The extent of Nvidia’s growth is undeniable. What about its stability?

It appears Nvidia’s competitive position in AI chips is unassailable, and not just because they’re better at the heavy parallel processing AI requires. Its “full-stack” offering combines chip design, hardware and software, and is the only out-of-the-box solution for companies looking to quickly add AI capabilities. As chipmakers like Intel and AMD catch up in parallel-processing chips, Nvidia’s installed base will become an insurmountable competitive moat, just as Intel did with its x86 processors in personal computing a few years ago.

A conversation with Gartner AI analyst Chirag Dekate convinced me it could be looked at in another way. In a sense, Nvidia’s main competitors are not other chipmakers but the big computing platforms: Amazon Web Services, Microsoft Azure and Google Cloud. The companies plan to use AI in their own services and sell AI capabilities to customers.

Crucially, platform companies compete on cost, and their approach to delivering low-cost AI capabilities and services is to use the computing infrastructure they already have. In other words, their motivation is to provide customers with a variety of choices, including Nvidia’s out-of-the-box, highly specialized products and their own in-house technology that can handle artificial intelligence work and their and their employees. All other types of computing work. Clients do this. These platforms’ own purpose-built AI infrastructure has the potential to bring additional computing benefits to the enterprise.

“If a platform uses Nvidia across the board, their cost advantage may disappear. Over time, the only way they will have a cost advantage is to start reducing costs at the infrastructure layer and explore alternative paths to improve efficiency,” DeKitter said. He believes that Nvidia’s alternative as soon as next year will offer businesses more flexibility and potentially excellent price/performance. The AI ​​chip market is still up for grabs. “You don’t announce a winner after the first inning,” he said.

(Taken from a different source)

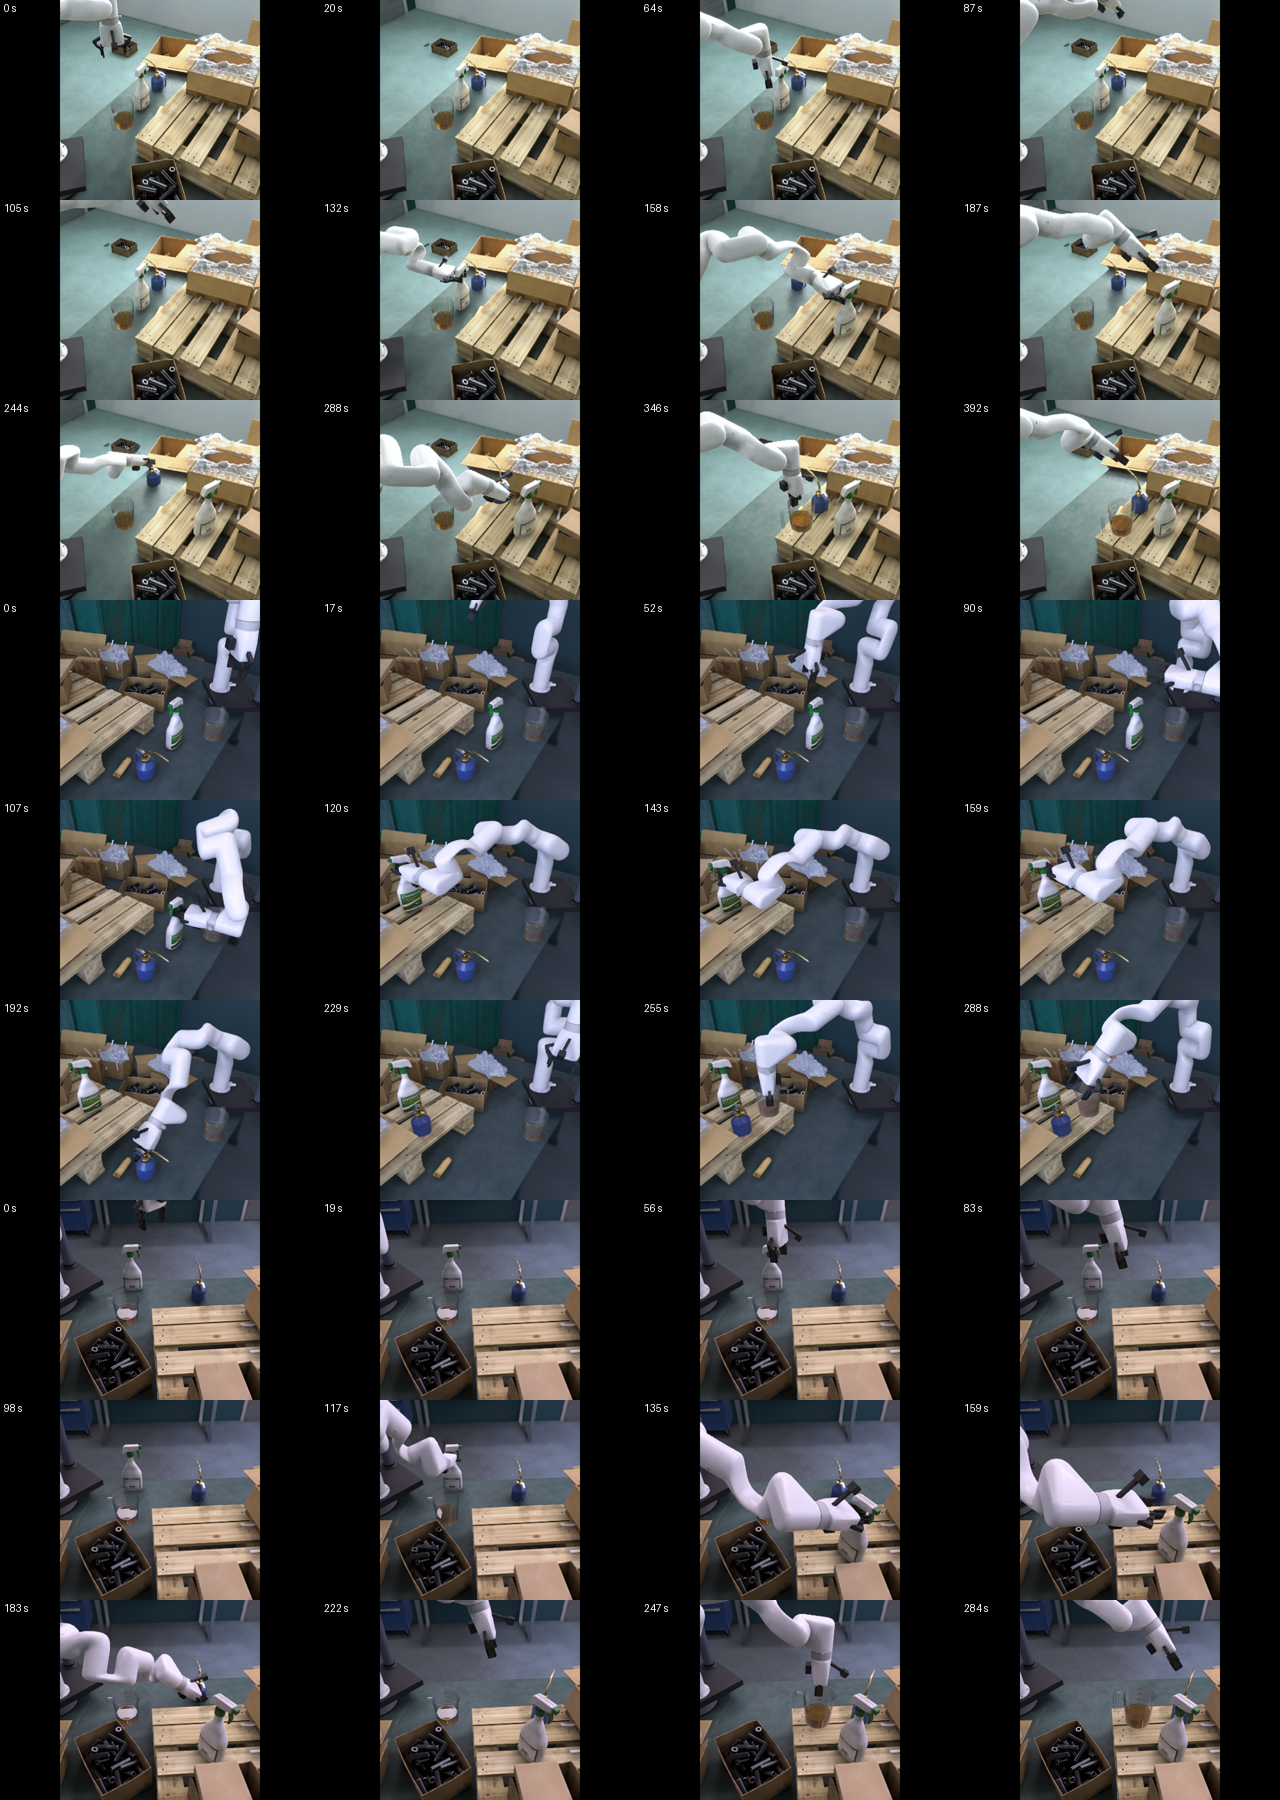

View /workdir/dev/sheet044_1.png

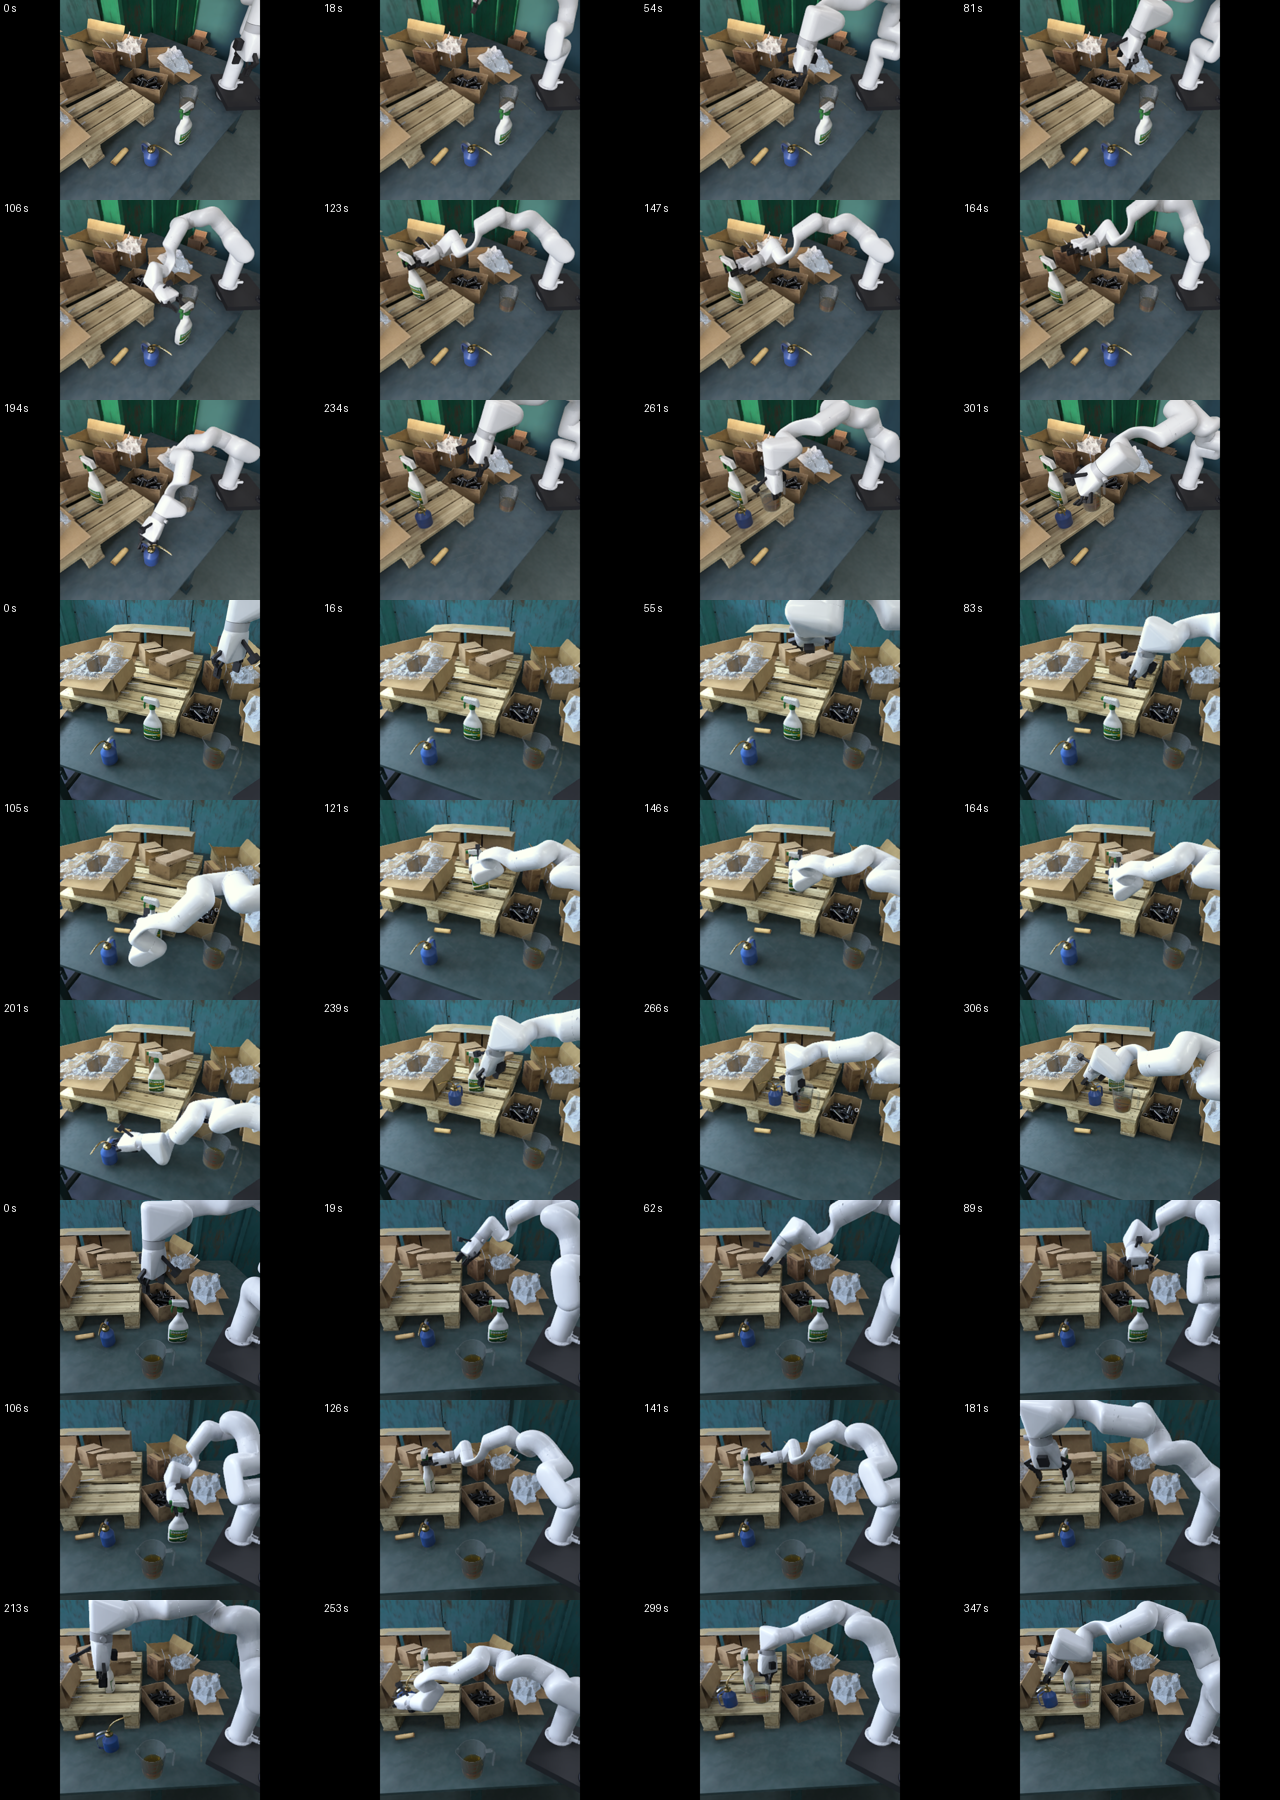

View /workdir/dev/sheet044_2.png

With that in mind, it’s less of a question of whether Nvidia now looks grossly overvalued relative to its peers or the broader market. I don’t think so anymore. The question is what will happen in two years. The answer depends on how AI services are delivered in 2025. If you can predict this with confidence, please do email me.

good read

You really don’t want to be sitting in a “quantitative ejection seat”.